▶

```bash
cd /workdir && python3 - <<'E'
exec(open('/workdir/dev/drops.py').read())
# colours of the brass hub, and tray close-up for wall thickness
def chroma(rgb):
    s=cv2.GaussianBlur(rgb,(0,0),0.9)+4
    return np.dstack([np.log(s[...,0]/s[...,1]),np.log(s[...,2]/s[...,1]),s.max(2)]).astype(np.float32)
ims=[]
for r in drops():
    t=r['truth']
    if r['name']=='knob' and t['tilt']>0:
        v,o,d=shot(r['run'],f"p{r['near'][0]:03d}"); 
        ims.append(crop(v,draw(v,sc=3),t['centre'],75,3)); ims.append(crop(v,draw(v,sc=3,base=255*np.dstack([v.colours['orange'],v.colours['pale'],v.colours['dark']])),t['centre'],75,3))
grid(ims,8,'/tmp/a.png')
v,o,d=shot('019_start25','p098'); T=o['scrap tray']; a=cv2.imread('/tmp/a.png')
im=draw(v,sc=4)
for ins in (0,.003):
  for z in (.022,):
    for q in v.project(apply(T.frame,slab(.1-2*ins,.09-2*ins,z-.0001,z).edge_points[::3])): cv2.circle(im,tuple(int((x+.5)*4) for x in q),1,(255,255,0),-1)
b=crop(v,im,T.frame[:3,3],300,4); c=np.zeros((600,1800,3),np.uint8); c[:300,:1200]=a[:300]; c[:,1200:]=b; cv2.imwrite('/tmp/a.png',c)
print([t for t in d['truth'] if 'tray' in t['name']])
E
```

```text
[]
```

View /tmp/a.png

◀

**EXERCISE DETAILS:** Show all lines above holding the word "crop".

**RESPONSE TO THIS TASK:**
        ims.append(crop(v,draw(v,sc=3),t['centre'],75,3)); ims.append(crop(v,draw(v,sc=3,base=255*np.dstack([v.colours['orange'],v.colours['pale'],v.colours['dark']])),t['centre'],75,3))
b=crop(v,im,T.frame[:3,3],300,4); c=np.zeros((600,1800,3),np.uint8); c[:300,:1200]=a[:300]; c[:,1200:]=b; cv2.imwrite('/tmp/a.png',c)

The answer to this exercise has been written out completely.